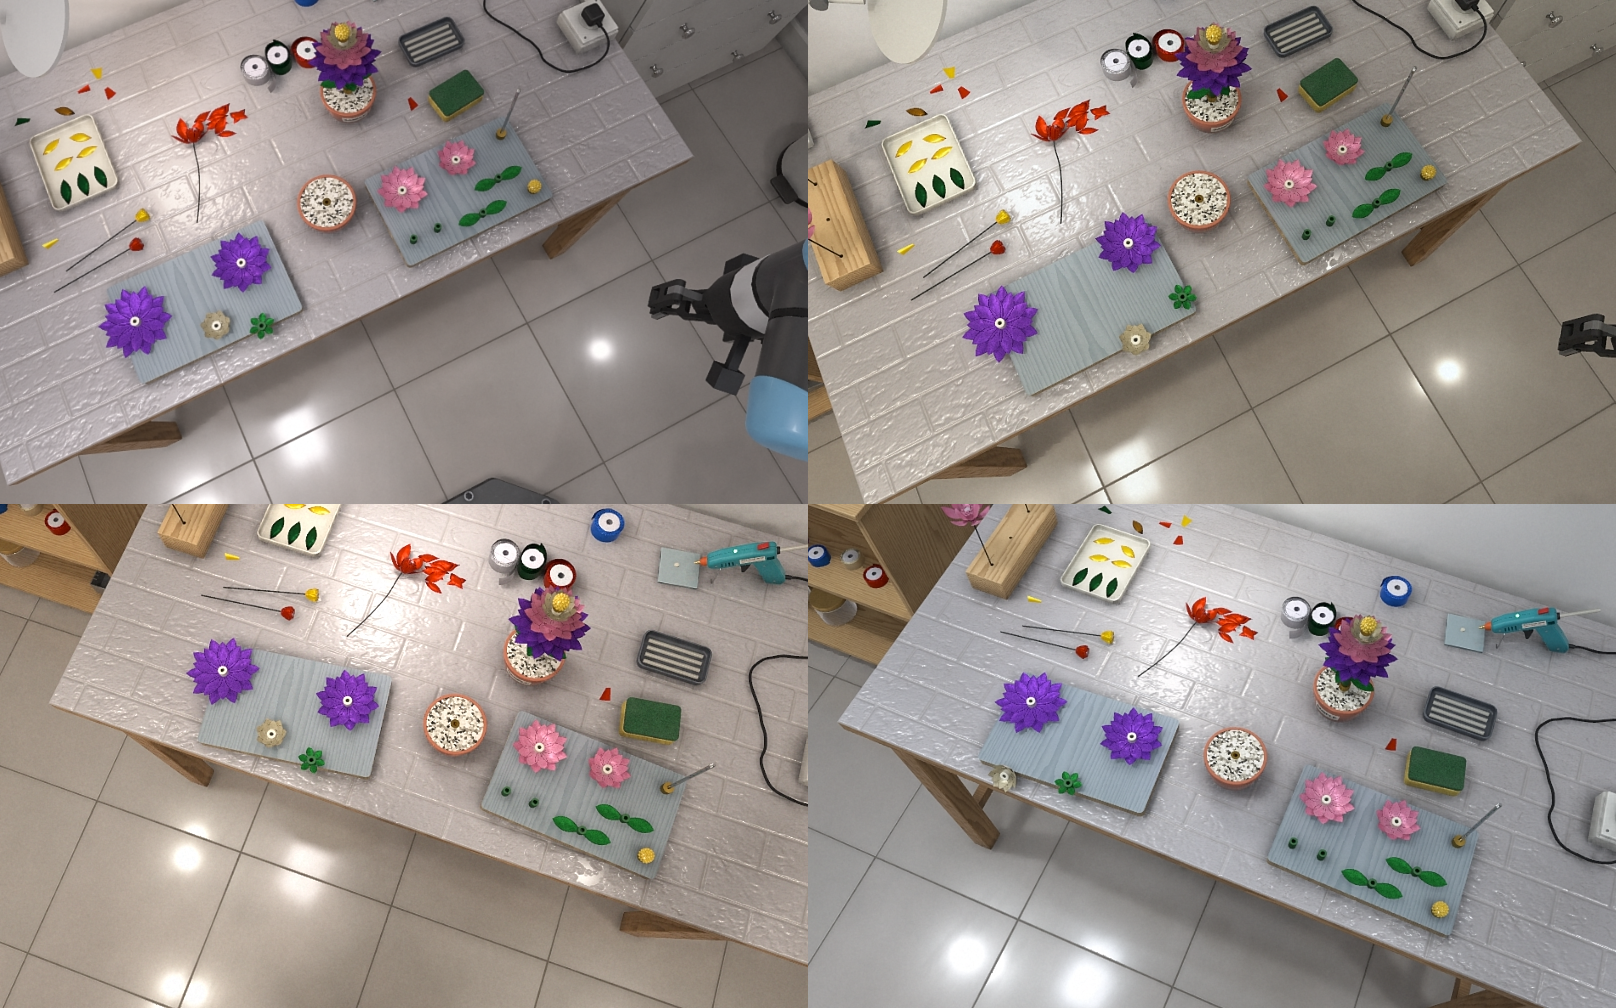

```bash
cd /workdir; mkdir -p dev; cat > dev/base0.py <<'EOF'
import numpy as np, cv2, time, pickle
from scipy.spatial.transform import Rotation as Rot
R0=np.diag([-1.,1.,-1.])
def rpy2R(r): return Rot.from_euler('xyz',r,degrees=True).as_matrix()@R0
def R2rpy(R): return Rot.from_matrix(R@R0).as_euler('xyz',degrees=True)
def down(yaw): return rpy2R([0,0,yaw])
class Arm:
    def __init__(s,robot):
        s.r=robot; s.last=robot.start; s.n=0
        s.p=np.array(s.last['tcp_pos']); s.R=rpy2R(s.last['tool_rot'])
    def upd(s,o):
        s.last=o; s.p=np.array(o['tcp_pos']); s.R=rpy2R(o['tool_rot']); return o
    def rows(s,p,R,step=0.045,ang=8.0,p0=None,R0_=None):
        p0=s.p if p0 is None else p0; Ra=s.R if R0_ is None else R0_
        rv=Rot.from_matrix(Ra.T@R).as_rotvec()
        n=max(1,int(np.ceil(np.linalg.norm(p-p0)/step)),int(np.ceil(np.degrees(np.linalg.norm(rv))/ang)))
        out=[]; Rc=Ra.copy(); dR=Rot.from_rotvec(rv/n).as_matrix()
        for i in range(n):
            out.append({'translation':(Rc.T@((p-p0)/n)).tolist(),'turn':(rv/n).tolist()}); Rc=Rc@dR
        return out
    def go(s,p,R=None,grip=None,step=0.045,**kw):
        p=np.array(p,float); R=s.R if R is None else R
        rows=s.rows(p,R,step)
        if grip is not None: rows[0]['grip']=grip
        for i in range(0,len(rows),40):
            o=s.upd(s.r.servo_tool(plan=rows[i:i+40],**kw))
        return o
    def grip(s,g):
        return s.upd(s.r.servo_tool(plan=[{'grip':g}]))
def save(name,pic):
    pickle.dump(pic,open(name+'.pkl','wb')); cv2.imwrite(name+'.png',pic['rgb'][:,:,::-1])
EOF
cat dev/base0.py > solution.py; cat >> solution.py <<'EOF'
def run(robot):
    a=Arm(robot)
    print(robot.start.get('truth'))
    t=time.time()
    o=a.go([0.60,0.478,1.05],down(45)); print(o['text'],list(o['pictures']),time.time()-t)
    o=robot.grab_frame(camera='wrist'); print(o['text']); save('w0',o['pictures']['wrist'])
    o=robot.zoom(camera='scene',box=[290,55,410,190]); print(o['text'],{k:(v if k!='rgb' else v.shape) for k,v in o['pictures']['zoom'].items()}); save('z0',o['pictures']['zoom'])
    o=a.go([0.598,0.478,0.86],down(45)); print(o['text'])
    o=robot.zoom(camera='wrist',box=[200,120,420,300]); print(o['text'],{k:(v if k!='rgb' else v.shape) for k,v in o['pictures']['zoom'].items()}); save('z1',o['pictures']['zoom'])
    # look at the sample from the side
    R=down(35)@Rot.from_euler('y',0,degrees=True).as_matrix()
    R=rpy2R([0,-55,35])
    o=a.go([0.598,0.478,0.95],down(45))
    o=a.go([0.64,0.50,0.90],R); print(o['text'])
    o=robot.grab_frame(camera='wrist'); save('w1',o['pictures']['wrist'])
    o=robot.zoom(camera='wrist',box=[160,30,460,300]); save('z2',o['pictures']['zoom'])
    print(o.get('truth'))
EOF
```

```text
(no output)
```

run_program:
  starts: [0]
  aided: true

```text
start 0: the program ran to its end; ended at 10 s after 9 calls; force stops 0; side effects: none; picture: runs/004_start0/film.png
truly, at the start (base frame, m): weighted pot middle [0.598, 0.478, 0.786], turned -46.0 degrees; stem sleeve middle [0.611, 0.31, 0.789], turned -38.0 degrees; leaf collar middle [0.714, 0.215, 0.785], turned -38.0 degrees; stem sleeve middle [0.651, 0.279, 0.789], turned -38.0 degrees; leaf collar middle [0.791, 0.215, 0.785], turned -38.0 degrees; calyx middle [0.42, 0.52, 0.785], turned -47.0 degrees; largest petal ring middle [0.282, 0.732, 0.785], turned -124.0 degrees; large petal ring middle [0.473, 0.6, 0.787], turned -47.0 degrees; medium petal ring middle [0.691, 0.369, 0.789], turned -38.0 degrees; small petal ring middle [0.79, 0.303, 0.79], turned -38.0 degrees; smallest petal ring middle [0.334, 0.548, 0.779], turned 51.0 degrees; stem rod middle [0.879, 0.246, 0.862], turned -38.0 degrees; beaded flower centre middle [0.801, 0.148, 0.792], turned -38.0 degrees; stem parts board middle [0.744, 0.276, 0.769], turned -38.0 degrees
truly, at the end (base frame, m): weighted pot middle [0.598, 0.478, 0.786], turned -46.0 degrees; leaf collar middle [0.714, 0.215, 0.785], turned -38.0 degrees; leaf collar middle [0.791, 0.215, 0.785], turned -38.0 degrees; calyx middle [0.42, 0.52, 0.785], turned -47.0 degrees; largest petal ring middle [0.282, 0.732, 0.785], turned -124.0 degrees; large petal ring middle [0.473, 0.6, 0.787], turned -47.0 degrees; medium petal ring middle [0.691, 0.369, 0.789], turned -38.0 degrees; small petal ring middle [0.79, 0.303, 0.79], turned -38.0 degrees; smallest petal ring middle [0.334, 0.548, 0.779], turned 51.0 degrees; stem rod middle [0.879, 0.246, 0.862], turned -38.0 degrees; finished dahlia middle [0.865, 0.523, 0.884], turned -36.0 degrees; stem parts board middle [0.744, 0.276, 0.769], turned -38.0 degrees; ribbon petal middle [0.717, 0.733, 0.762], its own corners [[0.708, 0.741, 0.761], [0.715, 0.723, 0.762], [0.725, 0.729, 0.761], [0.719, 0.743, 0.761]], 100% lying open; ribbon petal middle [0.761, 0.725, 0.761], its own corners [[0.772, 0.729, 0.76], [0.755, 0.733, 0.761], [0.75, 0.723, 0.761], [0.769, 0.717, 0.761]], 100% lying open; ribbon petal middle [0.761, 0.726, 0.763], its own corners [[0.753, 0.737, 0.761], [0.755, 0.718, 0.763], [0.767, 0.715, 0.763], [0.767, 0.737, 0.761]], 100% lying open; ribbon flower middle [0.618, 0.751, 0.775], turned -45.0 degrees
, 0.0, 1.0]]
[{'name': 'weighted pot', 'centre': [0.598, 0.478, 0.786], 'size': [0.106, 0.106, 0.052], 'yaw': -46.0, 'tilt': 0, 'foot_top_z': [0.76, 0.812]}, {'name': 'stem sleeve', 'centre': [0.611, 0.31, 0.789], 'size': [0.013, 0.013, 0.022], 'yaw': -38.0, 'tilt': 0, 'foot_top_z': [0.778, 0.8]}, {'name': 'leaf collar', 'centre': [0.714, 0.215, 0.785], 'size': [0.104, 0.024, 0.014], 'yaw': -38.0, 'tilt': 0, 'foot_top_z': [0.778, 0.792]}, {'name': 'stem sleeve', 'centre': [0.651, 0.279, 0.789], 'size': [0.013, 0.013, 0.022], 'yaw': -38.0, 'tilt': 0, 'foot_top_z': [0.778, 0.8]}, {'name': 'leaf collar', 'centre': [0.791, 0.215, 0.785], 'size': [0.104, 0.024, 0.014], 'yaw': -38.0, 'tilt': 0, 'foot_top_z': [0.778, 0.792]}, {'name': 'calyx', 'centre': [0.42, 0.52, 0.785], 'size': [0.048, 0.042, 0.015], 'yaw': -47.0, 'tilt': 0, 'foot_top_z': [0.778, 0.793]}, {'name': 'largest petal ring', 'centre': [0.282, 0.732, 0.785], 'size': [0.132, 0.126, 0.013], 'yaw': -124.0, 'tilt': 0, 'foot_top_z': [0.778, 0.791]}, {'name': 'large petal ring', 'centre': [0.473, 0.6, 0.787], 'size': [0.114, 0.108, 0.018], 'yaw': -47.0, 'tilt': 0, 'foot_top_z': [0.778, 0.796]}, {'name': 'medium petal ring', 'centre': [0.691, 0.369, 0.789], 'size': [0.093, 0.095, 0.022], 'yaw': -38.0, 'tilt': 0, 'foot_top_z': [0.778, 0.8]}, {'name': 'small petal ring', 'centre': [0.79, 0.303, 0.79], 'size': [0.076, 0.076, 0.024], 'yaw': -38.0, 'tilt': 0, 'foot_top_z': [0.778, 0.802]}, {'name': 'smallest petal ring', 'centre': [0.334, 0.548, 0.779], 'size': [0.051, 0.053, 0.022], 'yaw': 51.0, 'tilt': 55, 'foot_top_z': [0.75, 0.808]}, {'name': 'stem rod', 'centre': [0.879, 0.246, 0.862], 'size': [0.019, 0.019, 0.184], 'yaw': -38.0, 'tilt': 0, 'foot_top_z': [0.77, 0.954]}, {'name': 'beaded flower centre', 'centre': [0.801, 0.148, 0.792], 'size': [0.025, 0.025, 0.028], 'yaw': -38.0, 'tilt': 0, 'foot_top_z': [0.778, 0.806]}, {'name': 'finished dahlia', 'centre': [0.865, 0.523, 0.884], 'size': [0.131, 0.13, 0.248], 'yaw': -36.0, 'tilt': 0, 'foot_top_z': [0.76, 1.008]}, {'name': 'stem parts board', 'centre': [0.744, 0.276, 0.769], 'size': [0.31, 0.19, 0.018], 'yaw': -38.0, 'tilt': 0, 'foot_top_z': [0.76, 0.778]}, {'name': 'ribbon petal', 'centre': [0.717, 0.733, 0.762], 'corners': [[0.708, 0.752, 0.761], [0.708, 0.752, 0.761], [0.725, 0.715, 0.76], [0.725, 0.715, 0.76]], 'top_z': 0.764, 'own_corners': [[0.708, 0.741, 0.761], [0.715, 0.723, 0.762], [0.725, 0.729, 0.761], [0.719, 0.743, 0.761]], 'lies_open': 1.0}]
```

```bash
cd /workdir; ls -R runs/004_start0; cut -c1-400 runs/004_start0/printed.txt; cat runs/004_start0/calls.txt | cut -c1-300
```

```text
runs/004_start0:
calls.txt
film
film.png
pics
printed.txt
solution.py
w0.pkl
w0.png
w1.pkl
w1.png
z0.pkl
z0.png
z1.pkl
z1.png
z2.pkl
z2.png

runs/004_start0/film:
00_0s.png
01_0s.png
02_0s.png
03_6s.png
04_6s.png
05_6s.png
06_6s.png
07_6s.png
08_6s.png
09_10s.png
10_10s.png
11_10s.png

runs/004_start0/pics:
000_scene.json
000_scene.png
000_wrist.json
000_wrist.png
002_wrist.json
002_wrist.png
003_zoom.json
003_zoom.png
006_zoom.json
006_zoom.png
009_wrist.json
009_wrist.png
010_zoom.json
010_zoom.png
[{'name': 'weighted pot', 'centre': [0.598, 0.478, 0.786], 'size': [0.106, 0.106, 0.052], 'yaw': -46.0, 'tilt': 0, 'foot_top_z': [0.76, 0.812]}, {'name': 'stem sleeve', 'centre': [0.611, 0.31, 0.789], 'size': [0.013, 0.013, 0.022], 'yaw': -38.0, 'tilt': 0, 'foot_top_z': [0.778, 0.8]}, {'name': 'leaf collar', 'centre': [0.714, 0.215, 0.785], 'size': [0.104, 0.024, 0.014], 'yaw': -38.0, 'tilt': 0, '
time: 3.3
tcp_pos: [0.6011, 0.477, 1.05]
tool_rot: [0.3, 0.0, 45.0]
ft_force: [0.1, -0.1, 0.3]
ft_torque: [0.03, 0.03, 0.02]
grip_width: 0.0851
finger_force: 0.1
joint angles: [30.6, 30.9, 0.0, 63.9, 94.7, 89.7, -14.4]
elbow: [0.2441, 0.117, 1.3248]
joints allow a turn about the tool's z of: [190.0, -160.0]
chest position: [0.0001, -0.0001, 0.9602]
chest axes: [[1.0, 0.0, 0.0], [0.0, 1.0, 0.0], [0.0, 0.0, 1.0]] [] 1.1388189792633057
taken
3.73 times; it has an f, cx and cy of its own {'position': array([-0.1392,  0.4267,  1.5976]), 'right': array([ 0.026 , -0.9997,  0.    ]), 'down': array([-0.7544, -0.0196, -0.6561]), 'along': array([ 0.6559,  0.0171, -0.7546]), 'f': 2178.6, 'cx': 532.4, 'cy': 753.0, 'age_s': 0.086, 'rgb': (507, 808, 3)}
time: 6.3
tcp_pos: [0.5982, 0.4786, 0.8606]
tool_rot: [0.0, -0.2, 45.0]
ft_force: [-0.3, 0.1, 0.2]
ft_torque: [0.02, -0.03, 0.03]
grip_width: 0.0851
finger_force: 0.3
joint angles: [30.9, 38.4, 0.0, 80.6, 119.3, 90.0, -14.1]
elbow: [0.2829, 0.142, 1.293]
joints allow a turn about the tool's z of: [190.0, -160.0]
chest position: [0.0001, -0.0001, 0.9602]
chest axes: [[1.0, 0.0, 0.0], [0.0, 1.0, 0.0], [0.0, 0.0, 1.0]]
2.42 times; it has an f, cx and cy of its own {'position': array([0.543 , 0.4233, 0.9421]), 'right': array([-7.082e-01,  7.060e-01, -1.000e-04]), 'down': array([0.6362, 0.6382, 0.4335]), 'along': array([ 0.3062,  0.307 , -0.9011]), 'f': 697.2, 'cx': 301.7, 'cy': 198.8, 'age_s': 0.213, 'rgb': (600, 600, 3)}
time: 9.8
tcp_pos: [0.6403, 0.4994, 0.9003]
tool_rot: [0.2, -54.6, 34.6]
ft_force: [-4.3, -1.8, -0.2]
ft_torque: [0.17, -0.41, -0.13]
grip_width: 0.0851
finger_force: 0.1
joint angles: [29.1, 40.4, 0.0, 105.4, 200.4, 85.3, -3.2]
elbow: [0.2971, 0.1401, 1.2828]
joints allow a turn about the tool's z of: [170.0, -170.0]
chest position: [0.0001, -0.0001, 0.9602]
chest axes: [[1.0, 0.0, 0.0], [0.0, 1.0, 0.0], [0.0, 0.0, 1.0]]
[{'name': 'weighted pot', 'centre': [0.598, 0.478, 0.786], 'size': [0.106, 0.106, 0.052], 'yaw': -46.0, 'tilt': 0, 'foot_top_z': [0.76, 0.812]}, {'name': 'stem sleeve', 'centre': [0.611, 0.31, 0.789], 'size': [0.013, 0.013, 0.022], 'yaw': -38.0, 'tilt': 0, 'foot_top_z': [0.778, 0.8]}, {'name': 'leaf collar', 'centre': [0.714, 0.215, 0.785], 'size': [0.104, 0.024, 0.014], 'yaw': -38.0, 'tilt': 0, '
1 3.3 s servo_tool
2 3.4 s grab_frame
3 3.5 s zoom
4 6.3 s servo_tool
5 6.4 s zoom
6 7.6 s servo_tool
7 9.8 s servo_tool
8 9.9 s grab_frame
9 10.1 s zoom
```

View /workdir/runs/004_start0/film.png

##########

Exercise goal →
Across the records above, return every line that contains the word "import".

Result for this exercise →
import numpy as np, cv2, time, pickle
from scipy.spatial.transform import Rotation as Rot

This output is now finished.